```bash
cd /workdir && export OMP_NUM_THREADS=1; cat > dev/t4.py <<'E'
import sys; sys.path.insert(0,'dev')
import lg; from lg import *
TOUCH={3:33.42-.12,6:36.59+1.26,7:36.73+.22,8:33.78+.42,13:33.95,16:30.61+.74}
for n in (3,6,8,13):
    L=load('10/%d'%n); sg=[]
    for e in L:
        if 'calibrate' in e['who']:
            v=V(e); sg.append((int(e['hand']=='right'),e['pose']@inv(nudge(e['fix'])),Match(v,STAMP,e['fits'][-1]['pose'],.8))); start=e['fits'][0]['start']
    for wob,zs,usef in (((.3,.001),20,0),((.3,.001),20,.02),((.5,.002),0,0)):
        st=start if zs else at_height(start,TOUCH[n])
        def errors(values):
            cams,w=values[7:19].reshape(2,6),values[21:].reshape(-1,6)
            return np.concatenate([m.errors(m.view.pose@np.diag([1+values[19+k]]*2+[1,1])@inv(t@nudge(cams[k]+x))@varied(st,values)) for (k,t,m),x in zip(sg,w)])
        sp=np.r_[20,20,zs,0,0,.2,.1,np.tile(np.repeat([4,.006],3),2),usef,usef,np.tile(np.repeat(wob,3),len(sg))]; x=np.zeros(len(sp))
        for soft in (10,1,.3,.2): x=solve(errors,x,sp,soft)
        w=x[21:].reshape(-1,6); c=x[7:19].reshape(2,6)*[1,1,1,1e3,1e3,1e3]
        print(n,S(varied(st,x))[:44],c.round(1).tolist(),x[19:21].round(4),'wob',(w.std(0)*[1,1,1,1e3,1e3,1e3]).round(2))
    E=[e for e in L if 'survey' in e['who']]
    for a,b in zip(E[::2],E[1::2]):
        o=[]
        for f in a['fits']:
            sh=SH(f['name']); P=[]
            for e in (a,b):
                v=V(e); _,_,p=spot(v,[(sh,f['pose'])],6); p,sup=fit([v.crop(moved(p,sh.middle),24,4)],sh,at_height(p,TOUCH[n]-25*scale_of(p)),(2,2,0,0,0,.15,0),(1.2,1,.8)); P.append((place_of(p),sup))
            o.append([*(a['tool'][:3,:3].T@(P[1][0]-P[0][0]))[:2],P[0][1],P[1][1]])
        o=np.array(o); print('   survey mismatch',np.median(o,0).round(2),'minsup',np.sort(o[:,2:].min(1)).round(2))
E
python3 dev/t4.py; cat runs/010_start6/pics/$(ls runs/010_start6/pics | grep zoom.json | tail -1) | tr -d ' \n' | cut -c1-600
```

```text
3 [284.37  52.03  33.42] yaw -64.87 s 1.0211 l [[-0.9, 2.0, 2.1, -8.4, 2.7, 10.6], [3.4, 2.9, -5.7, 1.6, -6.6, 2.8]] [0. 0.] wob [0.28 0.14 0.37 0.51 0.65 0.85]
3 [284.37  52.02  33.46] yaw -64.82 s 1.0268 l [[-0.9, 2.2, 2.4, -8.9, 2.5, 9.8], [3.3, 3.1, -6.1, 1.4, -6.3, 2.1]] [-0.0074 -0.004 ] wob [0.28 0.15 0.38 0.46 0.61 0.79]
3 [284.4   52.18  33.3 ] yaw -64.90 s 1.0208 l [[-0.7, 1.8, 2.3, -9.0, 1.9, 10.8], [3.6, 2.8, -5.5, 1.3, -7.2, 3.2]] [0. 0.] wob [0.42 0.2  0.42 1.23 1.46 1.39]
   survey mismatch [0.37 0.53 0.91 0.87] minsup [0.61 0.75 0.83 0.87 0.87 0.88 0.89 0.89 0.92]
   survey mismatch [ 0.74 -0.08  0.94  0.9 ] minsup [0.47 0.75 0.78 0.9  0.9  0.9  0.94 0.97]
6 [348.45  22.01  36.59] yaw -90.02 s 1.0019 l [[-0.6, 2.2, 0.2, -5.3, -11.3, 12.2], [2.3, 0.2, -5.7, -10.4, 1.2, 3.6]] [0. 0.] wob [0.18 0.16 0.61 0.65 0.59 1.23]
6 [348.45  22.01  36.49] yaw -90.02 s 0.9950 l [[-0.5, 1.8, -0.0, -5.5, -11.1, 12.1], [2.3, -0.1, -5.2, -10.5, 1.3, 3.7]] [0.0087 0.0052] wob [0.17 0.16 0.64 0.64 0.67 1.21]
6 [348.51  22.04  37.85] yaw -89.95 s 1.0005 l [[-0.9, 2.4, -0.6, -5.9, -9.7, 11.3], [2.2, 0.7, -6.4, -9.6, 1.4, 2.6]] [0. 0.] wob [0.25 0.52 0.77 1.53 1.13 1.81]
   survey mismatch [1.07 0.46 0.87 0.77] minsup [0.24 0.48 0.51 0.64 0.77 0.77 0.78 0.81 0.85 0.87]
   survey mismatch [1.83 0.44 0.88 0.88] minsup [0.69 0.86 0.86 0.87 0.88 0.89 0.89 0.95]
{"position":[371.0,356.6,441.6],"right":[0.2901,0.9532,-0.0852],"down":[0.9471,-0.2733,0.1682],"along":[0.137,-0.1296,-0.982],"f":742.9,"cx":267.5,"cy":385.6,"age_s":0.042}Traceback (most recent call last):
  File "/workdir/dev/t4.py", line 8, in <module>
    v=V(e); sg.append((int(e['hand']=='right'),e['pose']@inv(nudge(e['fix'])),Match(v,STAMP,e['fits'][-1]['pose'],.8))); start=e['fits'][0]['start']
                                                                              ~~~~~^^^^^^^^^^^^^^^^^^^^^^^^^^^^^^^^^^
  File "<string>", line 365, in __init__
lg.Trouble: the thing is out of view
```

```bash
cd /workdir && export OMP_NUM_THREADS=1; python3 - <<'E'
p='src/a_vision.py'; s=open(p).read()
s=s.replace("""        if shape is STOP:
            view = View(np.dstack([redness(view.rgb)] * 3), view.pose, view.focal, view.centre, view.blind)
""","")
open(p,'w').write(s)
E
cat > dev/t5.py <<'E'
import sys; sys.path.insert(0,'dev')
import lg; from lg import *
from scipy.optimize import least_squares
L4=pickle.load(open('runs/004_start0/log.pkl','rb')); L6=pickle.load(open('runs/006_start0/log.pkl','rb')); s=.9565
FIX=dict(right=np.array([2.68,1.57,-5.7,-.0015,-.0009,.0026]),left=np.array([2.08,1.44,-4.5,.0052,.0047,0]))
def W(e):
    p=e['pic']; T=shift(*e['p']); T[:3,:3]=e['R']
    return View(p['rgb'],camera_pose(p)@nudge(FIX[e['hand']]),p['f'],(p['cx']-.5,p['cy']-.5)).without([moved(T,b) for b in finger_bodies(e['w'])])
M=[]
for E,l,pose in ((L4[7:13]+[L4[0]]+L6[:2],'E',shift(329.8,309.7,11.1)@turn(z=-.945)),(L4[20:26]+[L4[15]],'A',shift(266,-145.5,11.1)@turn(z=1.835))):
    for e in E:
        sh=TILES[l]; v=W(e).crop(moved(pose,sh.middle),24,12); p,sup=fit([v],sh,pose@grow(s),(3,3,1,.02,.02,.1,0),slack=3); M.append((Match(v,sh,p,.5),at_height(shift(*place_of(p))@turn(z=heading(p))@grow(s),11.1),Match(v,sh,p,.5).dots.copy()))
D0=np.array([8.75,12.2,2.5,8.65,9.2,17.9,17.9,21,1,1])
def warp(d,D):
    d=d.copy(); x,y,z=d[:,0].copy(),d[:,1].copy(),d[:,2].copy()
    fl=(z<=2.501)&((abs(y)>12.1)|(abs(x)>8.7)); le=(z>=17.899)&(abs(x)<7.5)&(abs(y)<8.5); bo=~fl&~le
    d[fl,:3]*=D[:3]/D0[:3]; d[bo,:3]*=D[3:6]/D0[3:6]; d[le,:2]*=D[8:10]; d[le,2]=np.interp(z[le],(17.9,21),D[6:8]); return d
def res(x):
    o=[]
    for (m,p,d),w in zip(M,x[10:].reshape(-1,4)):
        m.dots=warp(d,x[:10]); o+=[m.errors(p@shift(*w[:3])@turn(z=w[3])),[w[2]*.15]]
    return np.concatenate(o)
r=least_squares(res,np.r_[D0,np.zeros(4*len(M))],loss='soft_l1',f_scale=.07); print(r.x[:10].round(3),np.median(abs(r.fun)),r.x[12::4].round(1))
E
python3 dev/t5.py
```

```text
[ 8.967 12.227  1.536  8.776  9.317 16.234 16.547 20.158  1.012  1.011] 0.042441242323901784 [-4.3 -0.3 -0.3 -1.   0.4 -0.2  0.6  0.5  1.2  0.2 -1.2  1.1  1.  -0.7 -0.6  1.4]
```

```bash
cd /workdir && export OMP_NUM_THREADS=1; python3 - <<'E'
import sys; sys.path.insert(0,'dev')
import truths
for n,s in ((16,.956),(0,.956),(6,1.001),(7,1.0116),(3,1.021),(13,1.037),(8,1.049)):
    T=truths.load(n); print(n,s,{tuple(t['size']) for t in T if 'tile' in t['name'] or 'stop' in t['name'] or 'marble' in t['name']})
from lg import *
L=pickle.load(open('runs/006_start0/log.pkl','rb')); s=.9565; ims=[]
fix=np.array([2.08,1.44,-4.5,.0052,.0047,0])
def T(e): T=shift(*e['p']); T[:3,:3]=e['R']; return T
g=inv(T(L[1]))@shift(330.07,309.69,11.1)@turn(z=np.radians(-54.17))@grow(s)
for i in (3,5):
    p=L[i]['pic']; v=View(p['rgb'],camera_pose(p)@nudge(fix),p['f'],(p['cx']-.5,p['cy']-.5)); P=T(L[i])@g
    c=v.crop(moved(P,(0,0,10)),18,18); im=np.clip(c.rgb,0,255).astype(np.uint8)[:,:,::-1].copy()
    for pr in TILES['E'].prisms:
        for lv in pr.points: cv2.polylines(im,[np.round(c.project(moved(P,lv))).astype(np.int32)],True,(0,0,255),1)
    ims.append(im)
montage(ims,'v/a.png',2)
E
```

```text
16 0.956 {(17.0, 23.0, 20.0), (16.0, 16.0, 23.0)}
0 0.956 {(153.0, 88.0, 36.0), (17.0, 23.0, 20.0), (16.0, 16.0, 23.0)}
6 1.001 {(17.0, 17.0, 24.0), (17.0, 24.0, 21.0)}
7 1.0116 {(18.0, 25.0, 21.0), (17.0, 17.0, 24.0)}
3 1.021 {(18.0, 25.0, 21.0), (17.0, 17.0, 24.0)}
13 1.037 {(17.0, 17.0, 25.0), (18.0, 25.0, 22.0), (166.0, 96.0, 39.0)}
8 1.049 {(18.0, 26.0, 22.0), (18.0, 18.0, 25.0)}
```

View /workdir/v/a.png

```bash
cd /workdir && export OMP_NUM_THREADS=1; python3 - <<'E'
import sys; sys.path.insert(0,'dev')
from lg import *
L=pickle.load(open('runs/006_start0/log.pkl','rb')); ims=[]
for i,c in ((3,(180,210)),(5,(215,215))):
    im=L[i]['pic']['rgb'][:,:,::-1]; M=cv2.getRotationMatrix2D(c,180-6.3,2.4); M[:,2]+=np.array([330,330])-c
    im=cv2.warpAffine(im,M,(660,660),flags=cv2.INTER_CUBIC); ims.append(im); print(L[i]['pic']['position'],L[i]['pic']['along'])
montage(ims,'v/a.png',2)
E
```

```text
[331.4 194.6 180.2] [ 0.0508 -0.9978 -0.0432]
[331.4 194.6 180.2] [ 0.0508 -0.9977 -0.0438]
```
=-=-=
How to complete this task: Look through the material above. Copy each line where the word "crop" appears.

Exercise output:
                v=V(e); _,_,p=spot(v,[(sh,f['pose'])],6); p,sup=fit([v.crop(moved(p,sh.middle),24,4)],sh,at_height(p,TOUCH[n]-25*scale_of(p)),(2,2,0,0,0,.15,0),(1.2,1,.8)); P.append((place_of(p),sup))
        sh=TILES[l]; v=W(e).crop(moved(pose,sh.middle),24,12); p,sup=fit([v],sh,pose@grow(s),(3,3,1,.02,.02,.1,0),slack=3); M.append((Match(v,sh,p,.5),at_height(shift(*place_of(p))@turn(z=heading(p))@grow(s),11.1),Match(v,sh,p,.5).dots.copy()))
    c=v.crop(moved(P,(0,0,10)),18,18); im=np.clip(c.rgb,0,255).astype(np.uint8)[:,:,::-1].copy()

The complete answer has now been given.